I had no idea. I stand by my original statement that it was a bad idea.
post #56 of 58

Re: Eragon - reviews

Actually, I believe his parents owned a PR firm (or perhaps a smaller publishing label), but knew someone that owned the larger publisher that ended up publishing the books.

In any case, the whole Eragon "15 year old author" news story frenzy that followed resulted in a large slate of copy-cat publishers pushing books by "the youngest author ever" - of which, most are pretty much just trash.
post #57 of 58

Re: Eragon - reviews

The version of the story I read is that yes, nepotism got Paolini's foot in the door, but he became a best-selling author in his own right later. The original edition of Eragon was self-published by his parents. However, during his marketing efforts (which included doing readings in school libraries), his story caught the attention of a kid who just happened to be the son of another author, who brought it to his publisher's attention, and the rest is history. I haven't read the books, so I'll give Paolini the benefit of the doubt. I'm even willing to assume "Eragon" isn't so much a rip-off of "Aragorn" as much as simply a slight alteration of "Dragon", given the deep connection dragon and rider share.

As for the movie...

It Wasn't That Badâ„¢

Yes, it's a poor man's version of the original Star Wars, clothed in Tolkienesque stereotypes. And 15-year-old author or not, I would have expected a grown-up screenwriter to be able to do a more mature rendering of the basic hero's-journey-lite premise. Too much exposition and too little character development. "Turning off your brain and enjoying the fireworks" won't work, as even a turned-off brain can't be fooled THAT much.

And yet... There's a pretty cool adventure flick screaming to get out from under the dull script and the music video direction. Jeremy Irons makes up for D&D with a strong performance as Brom (Mr. Kenobi if you're nasty), and Robert Carlyle chews up the scenery, the script, and his co-stars as Durza, right-hand man to the REAL bad guy, who in true Sauron/Palpatine fashion, spends most of the movie speaking of how evil he is, but never actually doing anything even mildly mean.

I've read many scathing reviews of Ed Speleers' turn as Eragon, but all things considered, he did as well as could be expected from the lines he had to speak.

The dragon was lovely, though the CGI pales in comparison to that of LOTR, HP, and Narnia, but I enjoyed Rachel Weisz's vocal performance.

Is it as good as LOTR? Boy, don't make me laugh. Is it as good as Harry Potter? Not in this life. Is it as good as Narnia? C. S. Lewis sez "bitch, please". Star Wars? Look, poo-poo on GL's writing and direction all you want, he still runs circles around Eragon. Big, fat, wide, Pluto-orbit-sized circles.

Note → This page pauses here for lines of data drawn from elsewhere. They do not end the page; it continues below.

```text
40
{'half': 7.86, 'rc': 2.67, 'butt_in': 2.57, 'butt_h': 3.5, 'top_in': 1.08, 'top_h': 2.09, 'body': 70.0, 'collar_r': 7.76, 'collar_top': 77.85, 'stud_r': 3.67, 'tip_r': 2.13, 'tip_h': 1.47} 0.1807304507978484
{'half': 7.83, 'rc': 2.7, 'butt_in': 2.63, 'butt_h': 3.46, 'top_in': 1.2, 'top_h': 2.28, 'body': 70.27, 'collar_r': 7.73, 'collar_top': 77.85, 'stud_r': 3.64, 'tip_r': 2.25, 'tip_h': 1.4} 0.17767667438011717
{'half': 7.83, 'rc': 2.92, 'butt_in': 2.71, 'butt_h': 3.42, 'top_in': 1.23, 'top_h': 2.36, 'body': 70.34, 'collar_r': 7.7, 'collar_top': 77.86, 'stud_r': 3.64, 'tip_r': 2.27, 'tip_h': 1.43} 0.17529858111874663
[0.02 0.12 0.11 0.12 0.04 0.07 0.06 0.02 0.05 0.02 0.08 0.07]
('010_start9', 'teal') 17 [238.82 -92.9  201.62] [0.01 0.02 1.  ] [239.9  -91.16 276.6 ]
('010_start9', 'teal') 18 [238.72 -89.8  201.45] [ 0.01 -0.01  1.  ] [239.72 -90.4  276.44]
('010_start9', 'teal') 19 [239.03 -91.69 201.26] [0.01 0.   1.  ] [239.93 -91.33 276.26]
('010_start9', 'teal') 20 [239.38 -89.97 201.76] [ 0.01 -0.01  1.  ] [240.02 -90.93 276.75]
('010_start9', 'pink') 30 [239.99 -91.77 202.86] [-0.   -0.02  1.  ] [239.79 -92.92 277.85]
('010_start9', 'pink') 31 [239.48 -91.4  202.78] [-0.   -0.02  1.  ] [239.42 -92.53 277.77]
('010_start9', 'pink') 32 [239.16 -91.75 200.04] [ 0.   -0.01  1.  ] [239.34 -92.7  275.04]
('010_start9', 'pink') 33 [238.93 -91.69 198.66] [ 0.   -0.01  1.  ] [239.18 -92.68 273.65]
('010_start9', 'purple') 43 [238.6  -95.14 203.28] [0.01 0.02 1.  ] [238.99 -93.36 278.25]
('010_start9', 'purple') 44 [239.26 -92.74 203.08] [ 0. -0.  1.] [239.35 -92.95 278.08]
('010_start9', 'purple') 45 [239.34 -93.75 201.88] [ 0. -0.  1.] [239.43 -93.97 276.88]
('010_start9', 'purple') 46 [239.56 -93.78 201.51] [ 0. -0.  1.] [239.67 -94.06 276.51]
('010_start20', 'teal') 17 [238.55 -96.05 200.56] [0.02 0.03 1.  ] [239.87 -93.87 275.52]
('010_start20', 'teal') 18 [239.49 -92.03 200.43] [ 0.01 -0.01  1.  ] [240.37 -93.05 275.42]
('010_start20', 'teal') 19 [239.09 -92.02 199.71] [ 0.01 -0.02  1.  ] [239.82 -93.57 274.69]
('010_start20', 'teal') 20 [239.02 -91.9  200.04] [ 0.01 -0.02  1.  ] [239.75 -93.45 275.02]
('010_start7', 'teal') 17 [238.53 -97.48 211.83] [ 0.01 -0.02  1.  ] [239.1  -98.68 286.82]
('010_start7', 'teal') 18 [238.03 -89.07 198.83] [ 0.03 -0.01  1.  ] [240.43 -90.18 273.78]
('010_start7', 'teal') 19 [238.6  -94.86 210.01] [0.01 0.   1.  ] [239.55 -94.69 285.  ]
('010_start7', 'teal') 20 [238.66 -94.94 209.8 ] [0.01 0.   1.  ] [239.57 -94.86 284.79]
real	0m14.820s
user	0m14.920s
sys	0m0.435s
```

But... There's something there. I would be interested in an eventual extended cut. And it should look gorgeous in BD.

I can't recommend this film in good conscience. But I like it, in its own way. I might get the DVD (or BD, if I crack and buy a player by then).
post #58 of 58

Re: Eragon - reviews

The film's Friday-to-Friday box office business dropped by nearly 70%. Apparently, word of mouth is fatal.